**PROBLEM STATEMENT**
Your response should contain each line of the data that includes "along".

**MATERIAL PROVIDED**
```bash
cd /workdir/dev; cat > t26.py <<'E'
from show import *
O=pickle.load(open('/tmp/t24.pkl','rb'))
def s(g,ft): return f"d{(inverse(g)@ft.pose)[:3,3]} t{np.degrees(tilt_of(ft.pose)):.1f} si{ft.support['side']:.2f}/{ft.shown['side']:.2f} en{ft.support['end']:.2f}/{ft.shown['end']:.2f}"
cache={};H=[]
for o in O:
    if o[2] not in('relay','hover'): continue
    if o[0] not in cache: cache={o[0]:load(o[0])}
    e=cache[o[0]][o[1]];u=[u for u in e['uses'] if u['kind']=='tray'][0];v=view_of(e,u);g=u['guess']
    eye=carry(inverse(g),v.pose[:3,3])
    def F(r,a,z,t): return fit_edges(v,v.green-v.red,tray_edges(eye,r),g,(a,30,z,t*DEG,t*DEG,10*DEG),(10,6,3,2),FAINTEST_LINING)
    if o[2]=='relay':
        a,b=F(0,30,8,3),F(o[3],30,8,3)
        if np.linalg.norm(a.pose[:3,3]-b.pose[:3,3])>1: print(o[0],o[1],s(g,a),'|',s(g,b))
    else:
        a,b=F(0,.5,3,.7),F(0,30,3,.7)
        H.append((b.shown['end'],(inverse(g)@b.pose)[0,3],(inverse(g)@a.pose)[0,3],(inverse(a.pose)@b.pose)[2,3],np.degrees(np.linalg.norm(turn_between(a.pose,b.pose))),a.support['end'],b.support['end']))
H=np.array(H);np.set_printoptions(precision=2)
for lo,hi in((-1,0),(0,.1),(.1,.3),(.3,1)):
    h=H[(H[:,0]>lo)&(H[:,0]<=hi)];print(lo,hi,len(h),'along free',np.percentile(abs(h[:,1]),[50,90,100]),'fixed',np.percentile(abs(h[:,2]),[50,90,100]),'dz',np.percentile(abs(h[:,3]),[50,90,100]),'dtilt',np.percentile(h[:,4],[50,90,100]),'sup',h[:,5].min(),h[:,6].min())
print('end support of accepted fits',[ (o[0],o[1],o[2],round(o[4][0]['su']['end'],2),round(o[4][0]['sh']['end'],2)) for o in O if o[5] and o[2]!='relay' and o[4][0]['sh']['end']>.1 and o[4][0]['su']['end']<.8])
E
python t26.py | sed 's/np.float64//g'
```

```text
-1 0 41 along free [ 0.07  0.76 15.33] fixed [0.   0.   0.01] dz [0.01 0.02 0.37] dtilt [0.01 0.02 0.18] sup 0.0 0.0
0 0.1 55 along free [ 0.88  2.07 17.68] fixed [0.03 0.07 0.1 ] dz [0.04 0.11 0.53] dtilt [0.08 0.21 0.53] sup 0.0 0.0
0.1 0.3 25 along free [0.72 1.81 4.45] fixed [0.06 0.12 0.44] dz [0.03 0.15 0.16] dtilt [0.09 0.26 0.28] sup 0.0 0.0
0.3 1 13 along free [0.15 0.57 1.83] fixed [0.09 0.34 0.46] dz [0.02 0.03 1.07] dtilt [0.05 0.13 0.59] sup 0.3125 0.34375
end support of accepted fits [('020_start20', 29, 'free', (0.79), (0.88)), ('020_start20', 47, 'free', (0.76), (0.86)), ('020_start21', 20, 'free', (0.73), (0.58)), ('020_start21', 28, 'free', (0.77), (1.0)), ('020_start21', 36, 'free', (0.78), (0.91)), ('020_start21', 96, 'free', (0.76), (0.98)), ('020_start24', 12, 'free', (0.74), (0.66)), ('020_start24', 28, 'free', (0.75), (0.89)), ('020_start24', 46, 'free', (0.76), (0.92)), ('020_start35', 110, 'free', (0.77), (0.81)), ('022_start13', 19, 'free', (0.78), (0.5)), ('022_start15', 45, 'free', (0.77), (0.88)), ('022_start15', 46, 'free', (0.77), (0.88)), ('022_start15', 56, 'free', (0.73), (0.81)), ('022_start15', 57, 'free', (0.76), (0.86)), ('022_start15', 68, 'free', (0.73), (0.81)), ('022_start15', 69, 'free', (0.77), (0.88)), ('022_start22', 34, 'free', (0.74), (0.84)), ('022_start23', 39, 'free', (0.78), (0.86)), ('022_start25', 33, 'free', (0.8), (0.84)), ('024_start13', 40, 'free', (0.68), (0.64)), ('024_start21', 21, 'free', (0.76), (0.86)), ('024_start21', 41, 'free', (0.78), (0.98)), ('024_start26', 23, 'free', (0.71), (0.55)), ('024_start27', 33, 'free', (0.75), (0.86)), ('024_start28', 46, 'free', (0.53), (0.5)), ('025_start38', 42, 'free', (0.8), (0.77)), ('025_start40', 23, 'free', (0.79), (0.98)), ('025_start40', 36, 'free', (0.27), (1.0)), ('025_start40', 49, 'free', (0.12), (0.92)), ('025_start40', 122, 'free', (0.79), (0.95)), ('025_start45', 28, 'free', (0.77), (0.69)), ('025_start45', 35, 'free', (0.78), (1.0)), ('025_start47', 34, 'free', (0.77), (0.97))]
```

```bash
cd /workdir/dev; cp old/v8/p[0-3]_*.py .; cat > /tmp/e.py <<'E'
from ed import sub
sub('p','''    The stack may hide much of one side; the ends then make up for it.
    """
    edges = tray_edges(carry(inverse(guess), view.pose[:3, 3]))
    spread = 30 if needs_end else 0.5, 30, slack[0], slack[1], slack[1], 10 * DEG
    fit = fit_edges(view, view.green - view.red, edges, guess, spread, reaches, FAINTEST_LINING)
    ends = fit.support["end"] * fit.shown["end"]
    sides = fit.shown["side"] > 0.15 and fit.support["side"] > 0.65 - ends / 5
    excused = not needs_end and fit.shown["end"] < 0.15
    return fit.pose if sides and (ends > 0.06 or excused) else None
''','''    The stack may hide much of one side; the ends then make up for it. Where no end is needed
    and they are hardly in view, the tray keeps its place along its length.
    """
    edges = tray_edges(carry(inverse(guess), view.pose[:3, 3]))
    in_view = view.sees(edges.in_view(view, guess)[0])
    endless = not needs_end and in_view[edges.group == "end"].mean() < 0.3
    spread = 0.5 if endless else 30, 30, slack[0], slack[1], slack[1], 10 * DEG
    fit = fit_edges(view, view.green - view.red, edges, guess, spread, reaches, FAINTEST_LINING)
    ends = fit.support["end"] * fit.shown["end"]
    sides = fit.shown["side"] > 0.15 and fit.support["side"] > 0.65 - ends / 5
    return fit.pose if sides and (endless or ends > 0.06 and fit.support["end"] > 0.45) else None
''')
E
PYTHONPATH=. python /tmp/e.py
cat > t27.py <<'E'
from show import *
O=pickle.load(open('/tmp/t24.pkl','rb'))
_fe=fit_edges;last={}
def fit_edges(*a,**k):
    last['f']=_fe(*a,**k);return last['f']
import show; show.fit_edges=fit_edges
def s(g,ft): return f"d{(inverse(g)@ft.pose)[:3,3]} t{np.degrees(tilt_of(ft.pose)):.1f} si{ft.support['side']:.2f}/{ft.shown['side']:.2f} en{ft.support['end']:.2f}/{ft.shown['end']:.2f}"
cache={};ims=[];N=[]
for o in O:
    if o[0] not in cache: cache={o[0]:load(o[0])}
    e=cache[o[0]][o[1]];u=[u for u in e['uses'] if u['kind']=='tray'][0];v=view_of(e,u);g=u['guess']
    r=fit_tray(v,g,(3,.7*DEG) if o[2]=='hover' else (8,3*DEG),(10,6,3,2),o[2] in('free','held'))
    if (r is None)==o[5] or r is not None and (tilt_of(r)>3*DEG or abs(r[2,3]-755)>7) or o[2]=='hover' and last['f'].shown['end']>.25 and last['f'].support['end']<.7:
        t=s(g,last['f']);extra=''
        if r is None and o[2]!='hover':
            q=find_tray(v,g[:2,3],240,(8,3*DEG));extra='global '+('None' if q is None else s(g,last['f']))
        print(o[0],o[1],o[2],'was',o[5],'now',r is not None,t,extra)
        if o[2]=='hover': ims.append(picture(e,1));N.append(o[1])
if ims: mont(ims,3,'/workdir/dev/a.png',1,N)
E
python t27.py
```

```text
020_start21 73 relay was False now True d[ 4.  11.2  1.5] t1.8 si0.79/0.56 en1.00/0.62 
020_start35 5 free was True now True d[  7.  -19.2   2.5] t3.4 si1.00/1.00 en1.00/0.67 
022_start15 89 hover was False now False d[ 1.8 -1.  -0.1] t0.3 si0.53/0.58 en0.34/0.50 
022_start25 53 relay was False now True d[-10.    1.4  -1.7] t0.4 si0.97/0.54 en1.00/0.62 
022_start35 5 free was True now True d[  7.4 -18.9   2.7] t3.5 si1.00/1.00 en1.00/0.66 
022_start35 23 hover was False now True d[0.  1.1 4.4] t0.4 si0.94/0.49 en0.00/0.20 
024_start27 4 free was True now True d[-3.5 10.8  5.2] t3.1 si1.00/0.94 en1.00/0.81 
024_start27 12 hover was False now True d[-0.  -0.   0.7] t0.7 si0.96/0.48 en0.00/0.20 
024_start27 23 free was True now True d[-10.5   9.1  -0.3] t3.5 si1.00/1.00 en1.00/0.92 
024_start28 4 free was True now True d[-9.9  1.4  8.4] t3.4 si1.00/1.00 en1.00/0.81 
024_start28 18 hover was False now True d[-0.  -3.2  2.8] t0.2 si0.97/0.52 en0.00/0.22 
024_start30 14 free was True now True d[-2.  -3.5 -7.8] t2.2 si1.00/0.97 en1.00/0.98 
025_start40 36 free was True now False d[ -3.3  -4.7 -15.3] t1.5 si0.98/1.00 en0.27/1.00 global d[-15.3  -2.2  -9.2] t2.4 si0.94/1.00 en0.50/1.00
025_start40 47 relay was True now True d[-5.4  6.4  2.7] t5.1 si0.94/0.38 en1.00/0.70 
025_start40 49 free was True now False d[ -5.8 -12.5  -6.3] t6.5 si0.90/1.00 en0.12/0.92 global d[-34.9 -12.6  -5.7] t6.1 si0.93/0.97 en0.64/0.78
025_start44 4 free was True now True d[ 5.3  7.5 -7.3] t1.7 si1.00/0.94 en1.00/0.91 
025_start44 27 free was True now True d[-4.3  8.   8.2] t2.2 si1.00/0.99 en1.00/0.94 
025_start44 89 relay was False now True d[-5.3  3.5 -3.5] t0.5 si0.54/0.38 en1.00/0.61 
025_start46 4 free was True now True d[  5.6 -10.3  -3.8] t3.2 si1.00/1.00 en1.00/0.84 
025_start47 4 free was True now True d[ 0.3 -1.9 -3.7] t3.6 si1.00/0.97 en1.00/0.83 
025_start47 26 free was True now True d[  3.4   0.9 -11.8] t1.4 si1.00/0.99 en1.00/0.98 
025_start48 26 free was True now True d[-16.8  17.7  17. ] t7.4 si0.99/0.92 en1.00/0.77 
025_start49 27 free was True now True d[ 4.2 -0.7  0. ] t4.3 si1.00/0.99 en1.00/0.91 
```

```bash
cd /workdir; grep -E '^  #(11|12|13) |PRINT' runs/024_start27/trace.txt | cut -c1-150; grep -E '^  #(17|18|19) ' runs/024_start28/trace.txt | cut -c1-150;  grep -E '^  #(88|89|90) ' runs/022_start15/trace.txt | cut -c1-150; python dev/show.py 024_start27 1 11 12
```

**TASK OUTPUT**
    h=H[(H[:,0]>lo)&(H[:,0]<=hi)];print(lo,hi,len(h),'along free',np.percentile(abs(h[:,1]),[50,90,100]),'fixed',np.percentile(abs(h[:,2]),[50,90,100]),'dz',np.percentile(abs(h[:,3]),[50,90,100]),'dtilt',np.percentile(h[:,4],[50,90,100]),'sup',h[:,5].min(),h[:,6].min())
-1 0 41 along free [ 0.07  0.76 15.33] fixed [0.   0.   0.01] dz [0.01 0.02 0.37] dtilt [0.01 0.02 0.18] sup 0.0 0.0
0 0.1 55 along free [ 0.88  2.07 17.68] fixed [0.03 0.07 0.1 ] dz [0.04 0.11 0.53] dtilt [0.08 0.21 0.53] sup 0.0 0.0
0.1 0.3 25 along free [0.72 1.81 4.45] fixed [0.06 0.12 0.44] dz [0.03 0.15 0.16] dtilt [0.09 0.26 0.28] sup 0.0 0.0
0.3 1 13 along free [0.15 0.57 1.83] fixed [0.09 0.34 0.46] dz [0.02 0.03 1.07] dtilt [0.05 0.13 0.59] sup 0.3125 0.34375
    and they are hardly in view, the tray keeps its place along its length.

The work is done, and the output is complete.